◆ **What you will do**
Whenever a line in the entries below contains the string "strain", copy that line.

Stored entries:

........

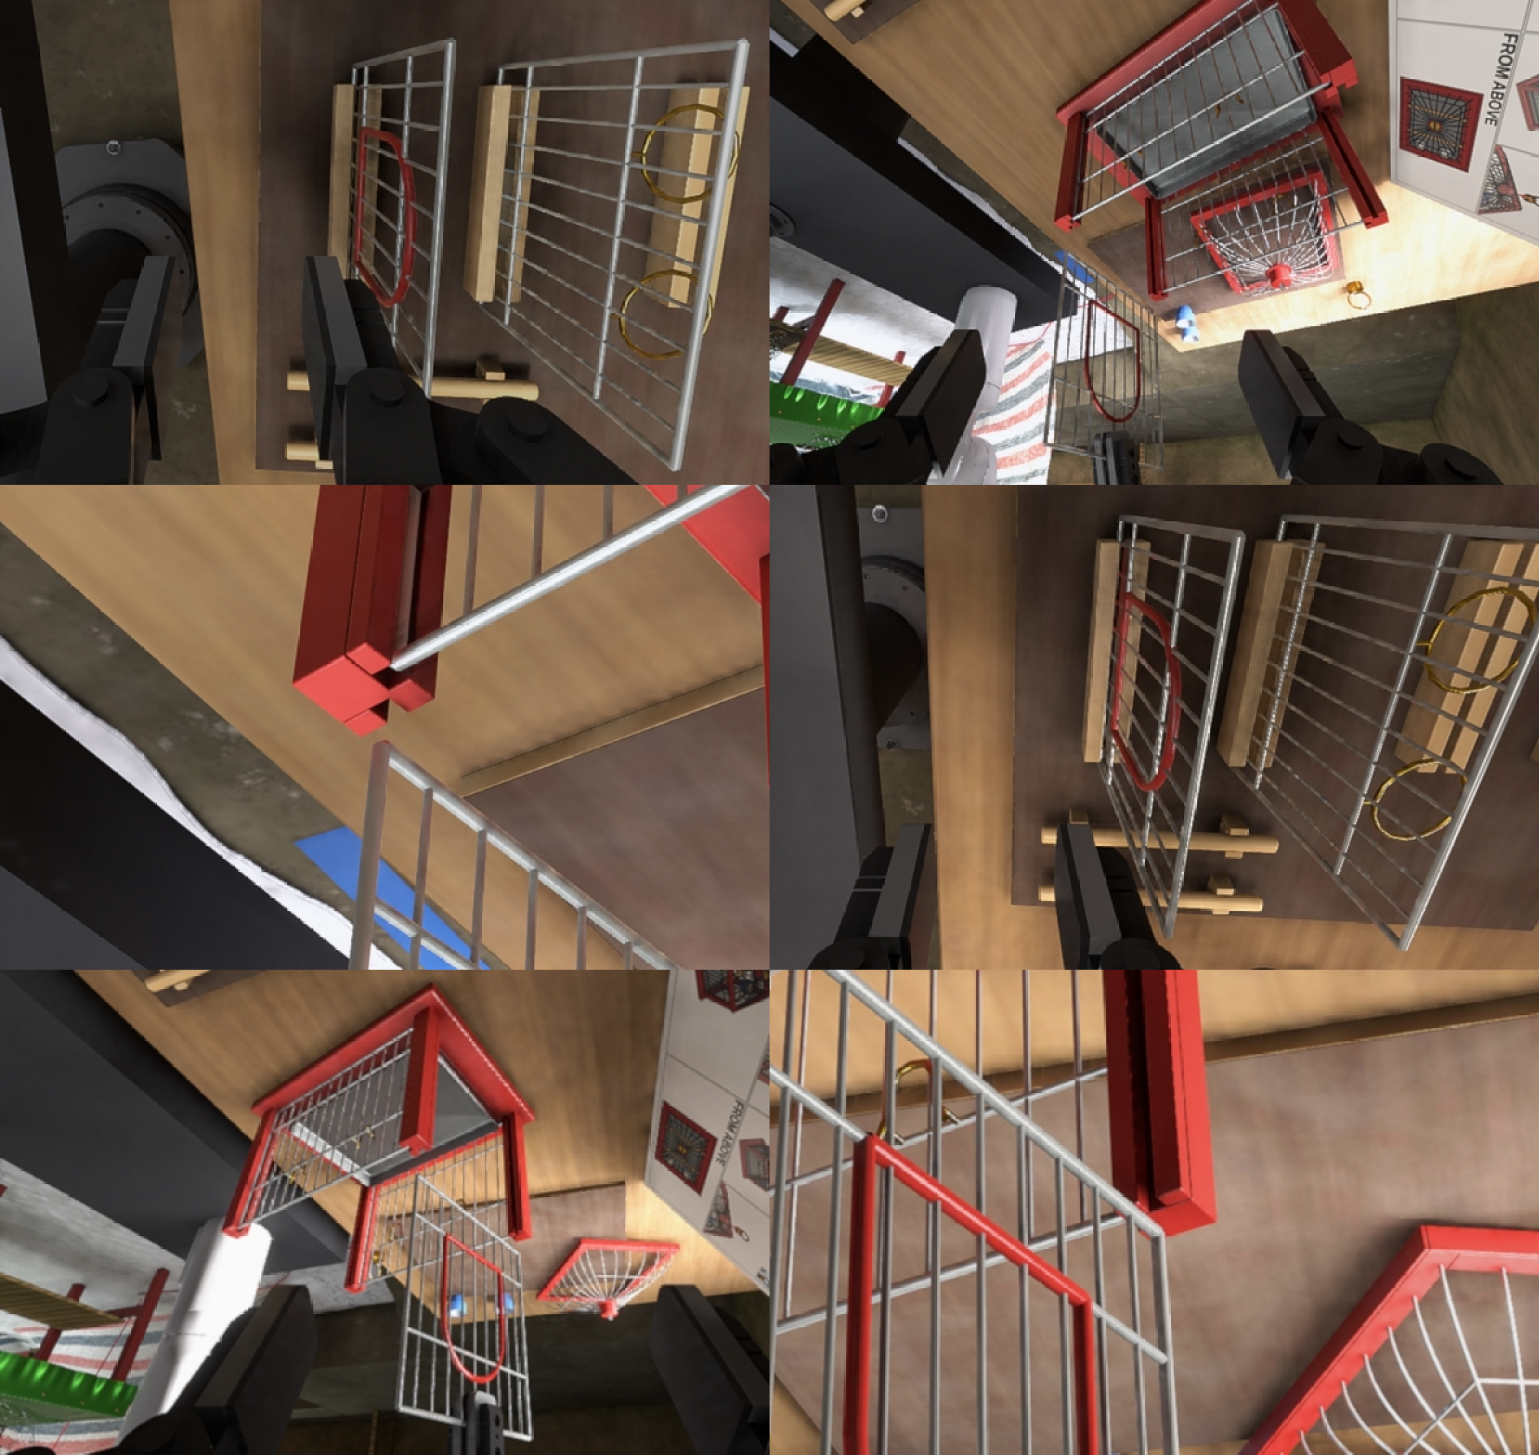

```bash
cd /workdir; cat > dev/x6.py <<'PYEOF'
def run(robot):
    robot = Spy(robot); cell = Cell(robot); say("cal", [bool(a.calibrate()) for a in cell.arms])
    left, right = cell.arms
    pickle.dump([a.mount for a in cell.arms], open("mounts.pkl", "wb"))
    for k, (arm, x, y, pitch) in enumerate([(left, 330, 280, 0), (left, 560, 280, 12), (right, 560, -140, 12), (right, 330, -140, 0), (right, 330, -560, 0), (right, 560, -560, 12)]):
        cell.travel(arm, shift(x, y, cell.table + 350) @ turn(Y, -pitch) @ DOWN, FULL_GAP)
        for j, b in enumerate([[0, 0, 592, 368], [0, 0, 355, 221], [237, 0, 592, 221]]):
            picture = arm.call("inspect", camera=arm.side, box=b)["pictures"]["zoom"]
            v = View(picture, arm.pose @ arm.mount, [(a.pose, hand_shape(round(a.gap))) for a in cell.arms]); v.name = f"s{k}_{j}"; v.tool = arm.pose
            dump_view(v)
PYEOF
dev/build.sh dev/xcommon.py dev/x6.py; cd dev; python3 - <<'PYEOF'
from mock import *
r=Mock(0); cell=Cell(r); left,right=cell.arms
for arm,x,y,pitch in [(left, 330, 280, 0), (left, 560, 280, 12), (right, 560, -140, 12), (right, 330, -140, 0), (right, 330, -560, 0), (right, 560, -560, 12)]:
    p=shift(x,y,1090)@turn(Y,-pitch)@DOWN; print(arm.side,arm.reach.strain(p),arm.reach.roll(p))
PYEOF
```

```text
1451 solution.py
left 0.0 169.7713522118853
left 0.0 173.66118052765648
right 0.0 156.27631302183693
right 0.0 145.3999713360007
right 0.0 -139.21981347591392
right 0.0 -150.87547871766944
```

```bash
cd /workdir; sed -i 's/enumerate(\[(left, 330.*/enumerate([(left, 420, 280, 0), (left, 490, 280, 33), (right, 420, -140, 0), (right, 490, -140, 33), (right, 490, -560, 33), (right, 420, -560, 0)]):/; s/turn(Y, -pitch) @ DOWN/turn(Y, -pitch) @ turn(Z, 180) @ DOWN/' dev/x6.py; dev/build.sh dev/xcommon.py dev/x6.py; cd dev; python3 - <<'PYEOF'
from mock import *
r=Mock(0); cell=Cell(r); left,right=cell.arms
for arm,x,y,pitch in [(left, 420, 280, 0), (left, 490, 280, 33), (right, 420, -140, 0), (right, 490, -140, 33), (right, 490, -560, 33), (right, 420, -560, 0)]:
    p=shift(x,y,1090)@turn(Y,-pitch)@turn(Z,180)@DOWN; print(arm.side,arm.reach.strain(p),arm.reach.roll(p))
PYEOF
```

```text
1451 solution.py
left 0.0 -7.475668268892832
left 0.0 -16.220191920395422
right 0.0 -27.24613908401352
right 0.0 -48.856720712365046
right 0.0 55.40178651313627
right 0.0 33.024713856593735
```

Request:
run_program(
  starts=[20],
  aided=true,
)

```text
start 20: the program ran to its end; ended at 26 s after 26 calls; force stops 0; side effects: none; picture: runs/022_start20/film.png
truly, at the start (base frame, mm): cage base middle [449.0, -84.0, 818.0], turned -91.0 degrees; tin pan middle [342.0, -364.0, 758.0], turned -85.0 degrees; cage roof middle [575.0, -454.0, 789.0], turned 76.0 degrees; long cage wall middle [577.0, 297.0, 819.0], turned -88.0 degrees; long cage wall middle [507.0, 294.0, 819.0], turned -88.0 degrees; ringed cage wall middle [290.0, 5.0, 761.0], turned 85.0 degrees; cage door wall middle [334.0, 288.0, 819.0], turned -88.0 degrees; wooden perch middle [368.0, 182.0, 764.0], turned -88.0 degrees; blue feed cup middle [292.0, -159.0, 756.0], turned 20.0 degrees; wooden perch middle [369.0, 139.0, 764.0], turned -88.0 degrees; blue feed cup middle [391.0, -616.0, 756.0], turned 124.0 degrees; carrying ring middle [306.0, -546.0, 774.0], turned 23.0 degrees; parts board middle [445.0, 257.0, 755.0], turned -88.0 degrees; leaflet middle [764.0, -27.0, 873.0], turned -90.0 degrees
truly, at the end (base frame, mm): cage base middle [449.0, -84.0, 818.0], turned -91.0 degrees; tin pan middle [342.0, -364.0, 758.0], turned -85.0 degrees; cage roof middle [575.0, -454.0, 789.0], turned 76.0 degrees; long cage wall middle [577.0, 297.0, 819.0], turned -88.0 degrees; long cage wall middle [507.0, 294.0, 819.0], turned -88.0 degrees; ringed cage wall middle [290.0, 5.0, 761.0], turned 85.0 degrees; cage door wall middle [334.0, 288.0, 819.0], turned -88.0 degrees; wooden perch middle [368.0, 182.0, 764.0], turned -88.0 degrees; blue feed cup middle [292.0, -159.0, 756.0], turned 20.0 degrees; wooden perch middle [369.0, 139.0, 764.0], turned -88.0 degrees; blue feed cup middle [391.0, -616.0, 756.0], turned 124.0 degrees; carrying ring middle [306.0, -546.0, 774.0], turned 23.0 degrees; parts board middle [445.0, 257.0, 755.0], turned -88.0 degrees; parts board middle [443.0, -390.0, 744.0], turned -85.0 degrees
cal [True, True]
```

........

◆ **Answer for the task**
    p=shift(x,y,1090)@turn(Y,-pitch)@DOWN; print(arm.side,arm.reach.strain(p),arm.reach.roll(p))
    p=shift(x,y,1090)@turn(Y,-pitch)@turn(Z,180)@DOWN; print(arm.side,arm.reach.strain(p),arm.reach.roll(p))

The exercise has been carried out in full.